My gran, who I was very close to, died a couple of days before our short break. We went ahead with the holiday, although we had to come back a day early for the funeral. It was such a miserable holiday, i would never, ever do it again.

maryeve Sat 13-Oct-18 23:04:02

I agree Pat1949....I really can't believe this...holiday or funeral...excuse me family is dying how sad last thing on my mind would be holiday enjoying myself going away would seem so disrespectful.I lost my husband 2 years ago family and friends cancelled all plans to be at his funeral because they all loved him.

Jalima1108 Sat 13-Oct-18 23:11:01

What is overthehill supposed to do maryeve? Her DH's brother knows they are supporting him; he has family who will be there for him and his very sick wife.

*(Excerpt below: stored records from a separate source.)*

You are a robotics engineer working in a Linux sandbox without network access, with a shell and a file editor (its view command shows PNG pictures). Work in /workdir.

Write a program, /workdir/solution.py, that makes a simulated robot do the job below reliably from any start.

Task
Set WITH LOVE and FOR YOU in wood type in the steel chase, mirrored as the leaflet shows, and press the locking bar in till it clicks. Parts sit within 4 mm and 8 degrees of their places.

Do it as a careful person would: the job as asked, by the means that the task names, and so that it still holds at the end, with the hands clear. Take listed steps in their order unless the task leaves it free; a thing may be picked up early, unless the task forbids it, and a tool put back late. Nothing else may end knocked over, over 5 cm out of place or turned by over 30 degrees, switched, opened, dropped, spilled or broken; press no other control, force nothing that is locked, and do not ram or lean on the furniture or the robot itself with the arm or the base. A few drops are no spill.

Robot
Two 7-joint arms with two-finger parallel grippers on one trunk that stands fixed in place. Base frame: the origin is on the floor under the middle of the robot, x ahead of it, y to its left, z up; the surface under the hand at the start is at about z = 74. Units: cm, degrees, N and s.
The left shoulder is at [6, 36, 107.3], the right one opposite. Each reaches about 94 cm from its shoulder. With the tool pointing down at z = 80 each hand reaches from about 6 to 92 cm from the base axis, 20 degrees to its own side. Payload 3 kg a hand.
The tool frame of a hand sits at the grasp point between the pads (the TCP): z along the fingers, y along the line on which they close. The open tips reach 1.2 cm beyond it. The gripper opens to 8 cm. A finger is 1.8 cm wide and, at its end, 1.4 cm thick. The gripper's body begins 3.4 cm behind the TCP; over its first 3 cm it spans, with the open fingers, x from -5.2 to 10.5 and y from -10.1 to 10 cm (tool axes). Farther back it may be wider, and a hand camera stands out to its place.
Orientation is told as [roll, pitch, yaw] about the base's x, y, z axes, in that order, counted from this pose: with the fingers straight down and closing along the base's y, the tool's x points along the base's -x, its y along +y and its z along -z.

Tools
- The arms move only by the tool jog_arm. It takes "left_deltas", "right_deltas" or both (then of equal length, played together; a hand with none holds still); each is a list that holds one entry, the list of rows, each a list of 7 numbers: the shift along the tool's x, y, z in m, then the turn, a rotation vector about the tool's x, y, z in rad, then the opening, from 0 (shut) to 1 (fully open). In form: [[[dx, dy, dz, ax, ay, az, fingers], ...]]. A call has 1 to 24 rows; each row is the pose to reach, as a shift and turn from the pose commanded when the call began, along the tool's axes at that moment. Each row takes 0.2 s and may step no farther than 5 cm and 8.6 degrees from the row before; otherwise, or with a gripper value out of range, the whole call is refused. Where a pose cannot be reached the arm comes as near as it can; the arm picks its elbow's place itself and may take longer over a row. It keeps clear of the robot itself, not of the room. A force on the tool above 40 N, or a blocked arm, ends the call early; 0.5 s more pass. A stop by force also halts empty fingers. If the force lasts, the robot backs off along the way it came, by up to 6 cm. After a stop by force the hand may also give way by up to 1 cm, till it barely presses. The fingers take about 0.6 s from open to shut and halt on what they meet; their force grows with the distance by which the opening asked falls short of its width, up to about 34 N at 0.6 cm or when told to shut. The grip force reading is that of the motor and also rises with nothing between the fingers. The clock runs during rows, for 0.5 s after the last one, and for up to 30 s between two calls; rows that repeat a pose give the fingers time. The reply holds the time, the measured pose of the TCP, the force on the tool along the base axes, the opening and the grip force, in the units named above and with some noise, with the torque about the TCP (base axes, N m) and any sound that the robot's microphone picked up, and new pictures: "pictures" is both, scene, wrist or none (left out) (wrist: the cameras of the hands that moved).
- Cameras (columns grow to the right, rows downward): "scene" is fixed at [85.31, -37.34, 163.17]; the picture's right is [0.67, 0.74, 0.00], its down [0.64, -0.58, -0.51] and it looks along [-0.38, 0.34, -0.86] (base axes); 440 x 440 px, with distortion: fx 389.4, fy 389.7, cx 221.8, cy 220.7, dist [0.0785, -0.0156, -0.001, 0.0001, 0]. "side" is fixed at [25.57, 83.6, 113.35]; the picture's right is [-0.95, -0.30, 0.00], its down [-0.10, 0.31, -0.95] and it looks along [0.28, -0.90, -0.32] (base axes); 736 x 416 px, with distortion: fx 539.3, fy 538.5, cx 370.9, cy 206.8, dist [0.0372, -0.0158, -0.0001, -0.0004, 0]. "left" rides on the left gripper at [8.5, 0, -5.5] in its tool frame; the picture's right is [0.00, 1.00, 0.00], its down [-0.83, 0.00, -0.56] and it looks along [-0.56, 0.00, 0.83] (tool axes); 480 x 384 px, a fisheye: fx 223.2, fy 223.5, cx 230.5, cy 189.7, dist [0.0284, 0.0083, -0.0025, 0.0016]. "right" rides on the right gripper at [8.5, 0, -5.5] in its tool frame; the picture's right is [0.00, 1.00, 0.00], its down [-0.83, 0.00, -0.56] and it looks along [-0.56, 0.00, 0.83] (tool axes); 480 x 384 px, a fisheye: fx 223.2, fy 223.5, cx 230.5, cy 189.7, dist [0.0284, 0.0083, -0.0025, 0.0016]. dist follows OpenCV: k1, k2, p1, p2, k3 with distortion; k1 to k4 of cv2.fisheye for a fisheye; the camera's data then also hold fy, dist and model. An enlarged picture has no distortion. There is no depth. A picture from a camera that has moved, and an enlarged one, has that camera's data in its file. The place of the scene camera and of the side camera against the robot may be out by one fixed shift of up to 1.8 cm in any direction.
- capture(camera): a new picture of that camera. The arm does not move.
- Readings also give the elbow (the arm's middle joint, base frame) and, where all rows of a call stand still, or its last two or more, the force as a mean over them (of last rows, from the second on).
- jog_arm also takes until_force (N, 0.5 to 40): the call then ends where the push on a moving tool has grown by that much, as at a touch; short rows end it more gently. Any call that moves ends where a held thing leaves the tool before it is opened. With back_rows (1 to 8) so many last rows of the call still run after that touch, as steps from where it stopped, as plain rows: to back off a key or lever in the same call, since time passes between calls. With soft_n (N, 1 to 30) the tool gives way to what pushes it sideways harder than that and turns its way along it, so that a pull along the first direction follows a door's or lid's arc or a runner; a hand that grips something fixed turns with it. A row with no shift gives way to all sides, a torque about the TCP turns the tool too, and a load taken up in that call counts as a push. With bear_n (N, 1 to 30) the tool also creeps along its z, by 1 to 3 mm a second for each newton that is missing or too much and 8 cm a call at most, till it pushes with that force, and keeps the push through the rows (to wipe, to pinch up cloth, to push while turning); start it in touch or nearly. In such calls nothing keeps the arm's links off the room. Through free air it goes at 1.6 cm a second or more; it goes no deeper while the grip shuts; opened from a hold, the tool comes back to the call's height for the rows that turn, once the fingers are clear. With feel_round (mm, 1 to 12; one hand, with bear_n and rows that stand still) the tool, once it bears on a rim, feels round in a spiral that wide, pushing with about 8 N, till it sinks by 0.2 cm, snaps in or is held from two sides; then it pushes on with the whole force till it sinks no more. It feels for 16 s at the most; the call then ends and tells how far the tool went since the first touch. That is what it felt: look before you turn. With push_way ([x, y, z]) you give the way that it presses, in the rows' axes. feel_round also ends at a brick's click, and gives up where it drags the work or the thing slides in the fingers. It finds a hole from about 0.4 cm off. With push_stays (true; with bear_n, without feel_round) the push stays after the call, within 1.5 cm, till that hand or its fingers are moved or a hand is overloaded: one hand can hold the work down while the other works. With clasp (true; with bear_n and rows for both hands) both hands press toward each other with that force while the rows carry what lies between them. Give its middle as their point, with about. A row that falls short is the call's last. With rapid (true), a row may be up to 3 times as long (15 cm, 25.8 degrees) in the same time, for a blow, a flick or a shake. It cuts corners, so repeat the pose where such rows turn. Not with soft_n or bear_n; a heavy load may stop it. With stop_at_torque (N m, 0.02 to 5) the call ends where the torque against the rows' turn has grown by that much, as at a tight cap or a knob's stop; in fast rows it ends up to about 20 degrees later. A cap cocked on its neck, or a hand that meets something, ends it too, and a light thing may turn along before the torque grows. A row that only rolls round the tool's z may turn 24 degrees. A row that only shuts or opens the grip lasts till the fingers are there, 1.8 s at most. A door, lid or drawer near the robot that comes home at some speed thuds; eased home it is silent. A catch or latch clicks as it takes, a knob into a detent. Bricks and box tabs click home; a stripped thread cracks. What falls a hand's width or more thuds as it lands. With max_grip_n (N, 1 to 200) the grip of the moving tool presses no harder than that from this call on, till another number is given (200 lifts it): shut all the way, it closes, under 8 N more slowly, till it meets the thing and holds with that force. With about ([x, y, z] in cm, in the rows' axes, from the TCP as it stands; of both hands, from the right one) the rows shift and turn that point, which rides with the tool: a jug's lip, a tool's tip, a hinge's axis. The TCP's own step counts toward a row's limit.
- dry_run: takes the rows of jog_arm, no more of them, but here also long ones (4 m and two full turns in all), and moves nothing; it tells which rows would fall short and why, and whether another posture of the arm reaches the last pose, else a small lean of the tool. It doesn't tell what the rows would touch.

Presumably overthehill would not be there on a daily basis so a week away will not make a jot of difference and they can keep in touch daily, although they may not be enjoying themselves very much.

It's not disrespectful at all - I am sure they will be there at the funeral and afterwards when he will need most support.

maryeve Sun 14-Oct-18 00:38:23

Jallima1108.....Just think its so sad that poor lady dying and her husband must be in bits ..they both need every little bit of support they can get...before during and after the funeral.Its family and many are commenting as though its an inconvenience that poor lady dying...god forbid you ruin your holiday because of it. I give up bye bye gransnet.

rosyposy50 Sun 14-Oct-18 00:52:27

I would definitely cancel. If I just went ahead and she died while I was away, I couldn’t enjoy myself anyway and all my thoughts would be with the family.
On another note, I’m amazed at the way funerals in England take place such a long time after a death. Is there any particular reason for that? Seems like a very long drawn out process for the family. Here in Northern Ireland our dead are buried within three or four days.

rosyposy50 Sun 14-Oct-18 01:03:49

I agree with Maryeve that some of the comments on here sound like the poor SIL’s death is an inconvenience. The way some people have responded - you’d think it was the dog or cat rather than a very ill, close family member.

jocarter Sun 14-Oct-18 09:14:50

My father in law died when my brother and sister in law were on holiday. We obviously phoned them and told them, but told him to hold tight whilst we went to the undertakers. As it happened the earliest we could actually have the funeral was virtually 3 weeks after he had died. I think you should go, and be prepared to fly back if necessary. Just say your goodbyes before you go and let your brother in law know that you are only a phone call away

Angelmph Sun 14-Oct-18 10:17:13

You said it was 'a little holiday - intimating that this is not the vacation of a lifetime. Family come first - and a sister is close family. So of course you would attend the funeral to support your other family. No brainer imho.